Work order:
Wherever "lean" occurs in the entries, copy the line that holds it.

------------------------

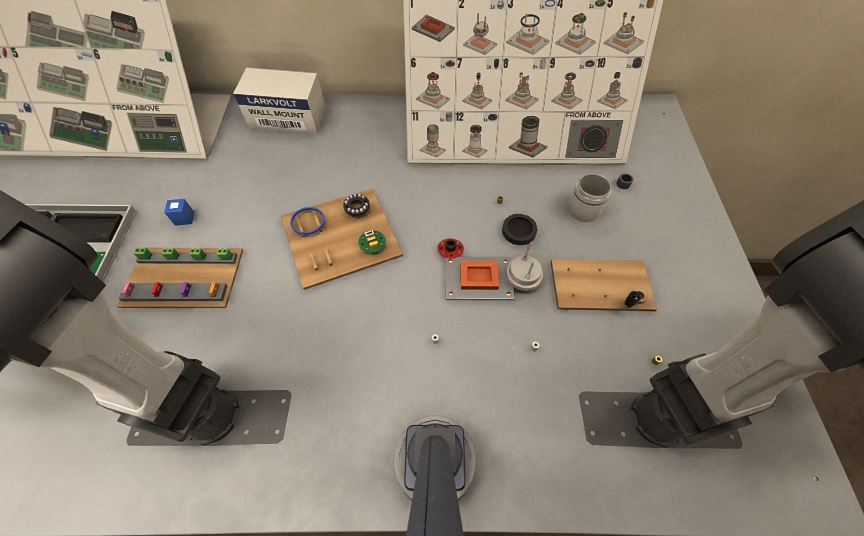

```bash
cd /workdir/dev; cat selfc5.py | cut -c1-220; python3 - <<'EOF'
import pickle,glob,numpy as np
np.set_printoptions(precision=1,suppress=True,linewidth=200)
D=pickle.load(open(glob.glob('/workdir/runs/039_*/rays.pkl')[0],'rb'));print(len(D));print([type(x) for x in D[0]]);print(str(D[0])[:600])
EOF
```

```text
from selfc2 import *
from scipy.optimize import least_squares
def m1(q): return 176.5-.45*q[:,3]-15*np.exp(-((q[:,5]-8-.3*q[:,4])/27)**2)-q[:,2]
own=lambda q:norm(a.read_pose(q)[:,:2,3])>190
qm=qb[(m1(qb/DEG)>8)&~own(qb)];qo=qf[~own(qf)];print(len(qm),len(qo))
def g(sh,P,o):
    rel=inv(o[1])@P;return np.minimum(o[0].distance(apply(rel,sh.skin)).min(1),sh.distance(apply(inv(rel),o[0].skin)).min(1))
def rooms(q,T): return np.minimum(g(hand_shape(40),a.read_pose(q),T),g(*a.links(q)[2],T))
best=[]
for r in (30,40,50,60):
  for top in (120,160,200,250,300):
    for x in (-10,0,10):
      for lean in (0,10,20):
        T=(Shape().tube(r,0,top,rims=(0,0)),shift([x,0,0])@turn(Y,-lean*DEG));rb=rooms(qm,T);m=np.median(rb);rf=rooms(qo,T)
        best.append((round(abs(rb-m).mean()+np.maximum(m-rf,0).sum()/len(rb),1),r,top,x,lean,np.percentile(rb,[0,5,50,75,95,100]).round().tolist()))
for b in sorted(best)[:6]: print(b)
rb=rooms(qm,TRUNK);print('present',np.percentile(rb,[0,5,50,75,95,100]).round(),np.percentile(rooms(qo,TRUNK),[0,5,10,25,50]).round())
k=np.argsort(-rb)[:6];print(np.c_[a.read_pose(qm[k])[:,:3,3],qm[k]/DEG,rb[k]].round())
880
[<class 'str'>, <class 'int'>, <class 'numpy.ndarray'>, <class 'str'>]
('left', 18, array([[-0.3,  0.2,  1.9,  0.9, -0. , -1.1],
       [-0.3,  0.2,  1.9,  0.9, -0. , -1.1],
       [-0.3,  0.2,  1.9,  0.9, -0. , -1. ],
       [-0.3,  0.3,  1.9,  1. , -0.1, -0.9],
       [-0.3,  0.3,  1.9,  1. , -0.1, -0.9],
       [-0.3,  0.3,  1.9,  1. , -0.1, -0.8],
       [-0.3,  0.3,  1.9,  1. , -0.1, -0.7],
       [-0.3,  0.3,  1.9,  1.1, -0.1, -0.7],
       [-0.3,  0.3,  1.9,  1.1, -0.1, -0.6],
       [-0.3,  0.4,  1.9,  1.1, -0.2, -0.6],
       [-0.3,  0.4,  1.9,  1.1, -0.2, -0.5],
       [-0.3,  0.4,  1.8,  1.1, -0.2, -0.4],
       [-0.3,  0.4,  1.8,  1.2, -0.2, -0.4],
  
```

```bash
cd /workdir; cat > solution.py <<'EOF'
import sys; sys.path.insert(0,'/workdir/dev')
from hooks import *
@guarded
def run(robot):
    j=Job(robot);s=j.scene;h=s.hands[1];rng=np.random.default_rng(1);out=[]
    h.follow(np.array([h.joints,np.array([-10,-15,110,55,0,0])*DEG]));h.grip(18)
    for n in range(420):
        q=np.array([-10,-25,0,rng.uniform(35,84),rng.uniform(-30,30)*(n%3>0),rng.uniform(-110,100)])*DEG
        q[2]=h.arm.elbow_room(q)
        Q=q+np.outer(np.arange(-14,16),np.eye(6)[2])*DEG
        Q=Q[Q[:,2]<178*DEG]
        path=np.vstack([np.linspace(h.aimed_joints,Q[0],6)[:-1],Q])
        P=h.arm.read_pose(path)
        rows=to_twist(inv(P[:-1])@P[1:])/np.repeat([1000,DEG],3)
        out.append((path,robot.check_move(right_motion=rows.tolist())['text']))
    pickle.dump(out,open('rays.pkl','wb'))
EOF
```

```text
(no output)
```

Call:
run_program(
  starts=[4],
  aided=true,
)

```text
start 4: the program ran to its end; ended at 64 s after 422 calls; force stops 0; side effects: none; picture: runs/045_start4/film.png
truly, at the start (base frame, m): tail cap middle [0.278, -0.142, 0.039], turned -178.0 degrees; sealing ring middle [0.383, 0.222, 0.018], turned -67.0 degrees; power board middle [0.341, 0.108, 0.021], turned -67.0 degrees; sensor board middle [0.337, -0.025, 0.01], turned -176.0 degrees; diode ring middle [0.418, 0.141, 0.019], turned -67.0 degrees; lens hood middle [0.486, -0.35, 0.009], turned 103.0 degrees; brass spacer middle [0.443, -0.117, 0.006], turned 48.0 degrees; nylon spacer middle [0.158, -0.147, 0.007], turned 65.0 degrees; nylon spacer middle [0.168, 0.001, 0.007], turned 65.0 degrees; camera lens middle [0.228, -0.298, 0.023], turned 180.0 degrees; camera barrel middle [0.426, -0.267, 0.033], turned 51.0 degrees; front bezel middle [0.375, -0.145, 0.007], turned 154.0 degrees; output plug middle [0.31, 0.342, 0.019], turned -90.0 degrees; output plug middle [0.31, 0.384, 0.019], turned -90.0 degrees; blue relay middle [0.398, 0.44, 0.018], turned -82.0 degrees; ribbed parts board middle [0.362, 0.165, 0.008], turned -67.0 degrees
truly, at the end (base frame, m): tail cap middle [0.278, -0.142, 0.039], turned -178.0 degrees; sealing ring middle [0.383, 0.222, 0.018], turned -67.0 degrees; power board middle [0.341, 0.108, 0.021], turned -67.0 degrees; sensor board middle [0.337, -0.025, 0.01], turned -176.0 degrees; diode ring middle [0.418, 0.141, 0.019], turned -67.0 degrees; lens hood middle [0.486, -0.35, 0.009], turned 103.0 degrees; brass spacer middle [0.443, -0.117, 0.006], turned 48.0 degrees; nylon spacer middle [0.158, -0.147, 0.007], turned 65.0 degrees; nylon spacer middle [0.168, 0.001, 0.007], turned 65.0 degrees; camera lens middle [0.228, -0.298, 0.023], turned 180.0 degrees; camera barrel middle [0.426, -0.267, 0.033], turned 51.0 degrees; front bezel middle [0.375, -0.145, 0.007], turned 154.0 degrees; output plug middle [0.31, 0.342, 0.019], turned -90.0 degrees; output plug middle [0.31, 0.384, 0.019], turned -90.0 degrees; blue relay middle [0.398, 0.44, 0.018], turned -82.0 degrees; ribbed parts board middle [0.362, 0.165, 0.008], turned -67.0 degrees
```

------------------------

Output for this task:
      for lean in (0,10,20):
        T=(Shape().tube(r,0,top,rims=(0,0)),shift([x,0,0])@turn(Y,-lean*DEG));rb=rooms(qm,T);m=np.median(rb);rf=rooms(qo,T)
        best.append((round(abs(rb-m).mean()+np.maximum(m-rf,0).sum()/len(rb),1),r,top,x,lean,np.percentile(rb,[0,5,50,75,95,100]).round().tolist()))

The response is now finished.